The relationship between mycosis fungoides and Sézary syndrome has been the subject of innumerable studies. In the past, Sézary syndrome was considered as the leukemic variant of mycosis fungoides, and both entities were lumped in the nonspecific group of cutaneous T-cell lymphoma (CTCL). Indeed, this term is still being used in publications on the subject, particularly in studies carried out in the United States. Although the term CTCL has helped focus the attention on a group of lymphomas arising primary in the skin, its use should be discouraged, and cases should be classified according to precise categories. In fact, there are phenotypic and genetic data supporting the distinction of mycosis fungoides from Sézary syndrome [34, 35]. Mycosis fungoides is a disease of skin resident, effector memory T-cells, whereas Sézary syndrome is a malignancy of central memory T-cells [36].
One of the main subjects of discussion in mycosis fungoides is the relationship with the so-called “parapsoriases.” More than one hundred years after the introduction of the term by Brocq (who, by the way, proposed the term only as a provisional nomenclature!) there is still no consensus as to how to classify these lesions. Some consider parapsoriasis en plaque as a precursor of the disease, others as an early manifestation of it, and still others as a differential diagnosis of mycosis fungoides. A thorough discussion on the parapsoriases can be found in a specific section later in this chapter.
Clinical Features
Lesions of mycosis fungoides can be divided morphologically into patches, plaques, and tumors, and clinical morphology has been used in the past to classify the disease in three clinical stages according to the presence of such lesions. These three “stages” reflect disease activity and correlate well with prognosis. In fact, although patches and plaques are considered as a single morphologic criterion in the ISCL–EORTC staging system, a large study clearly showed that the presence of plaques is associated with a worse prognosis in terms of survival and progression risk as compared with that of patches only [24].
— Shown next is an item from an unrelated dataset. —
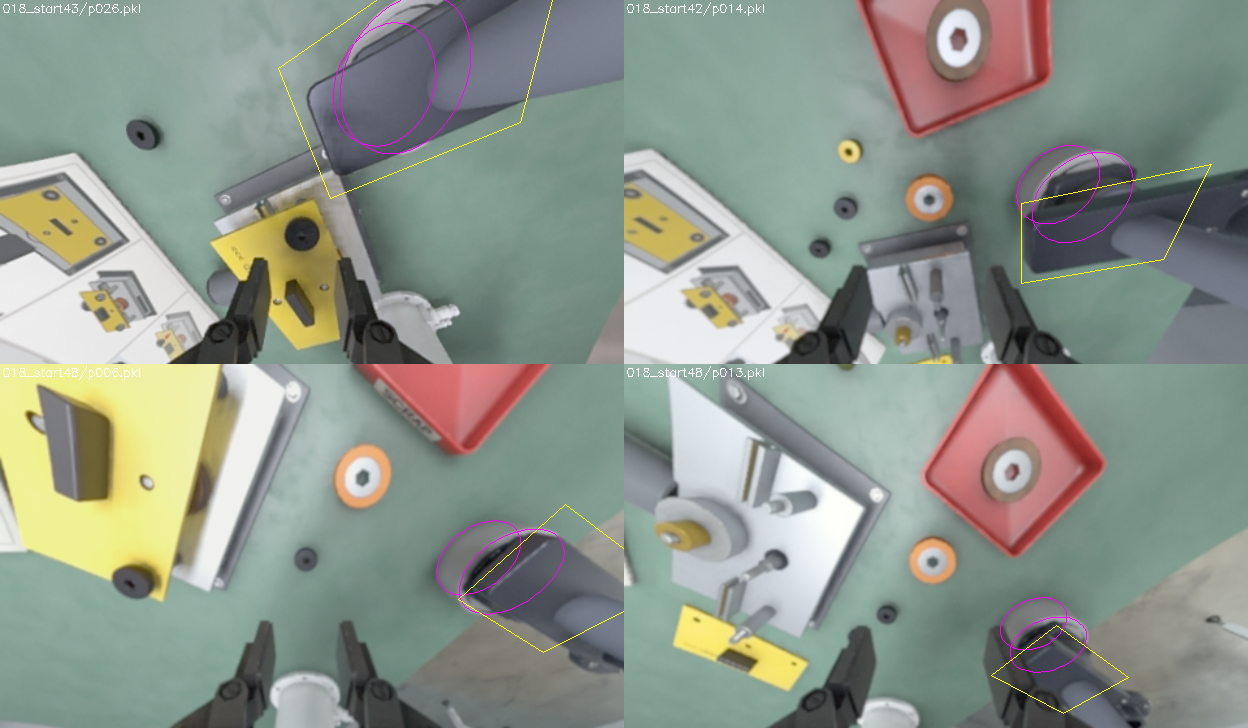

Although patches are considered as a clinical feature of early mycosis fungoides, it should be underlined that patients with advanced mycosis fungoides who are in complete remission after successful treatment may relapse with either patches, plaques, or tumors, and that patches are frequently seen in patients with advanced (tumor-stage) mycosis fungoides.
Patches of mycosis fungoides are characterized by variably large, erythematous, finely scaling lesions. They can be generalized or localized (Fig. 2.1); when localized, there is often a predilection for the buttocks and other sun-protected areas (Figs 2.2 and 2.3). Scaling is variable and may also depend on previous local treatment (Fig. 2.4). Loss of elastic fibers and atrophy of the epidermis may confer on the lesions a typical wrinkled appearance, and terms such as ‘parchment-like’ or ‘cigarette paper-like’ have been used to describe them. These morphological features are particularly frequent in poikilodermatic mycosis fungoides (see the corresponding section in this chapter). Sometimes the single patches have a yellowish hue, conferring a “xanthomatous”-like aspect to the lesions (in the past referred to as “xanthoerythroderma perstans”) (Fig. 2.5).
Plaques of mycosis fungoides are characterized by infiltrated, variably scaling, reddish-brown lesions (Figs 2.6 and 2.7). Typical patches are usually observed contiguous to plaques or at other sites of the body. The size and form of the plaques are variable. Ulceration may be present but it is usually confined to a portion of the lesion; in some cases superficial crusts convey some resemblance to impetiginized lesions (and secondary impetiginization may also occur). Plaques of mycosis fungoides should be distinguished from flat tumors of the disease (Fig. 2.8).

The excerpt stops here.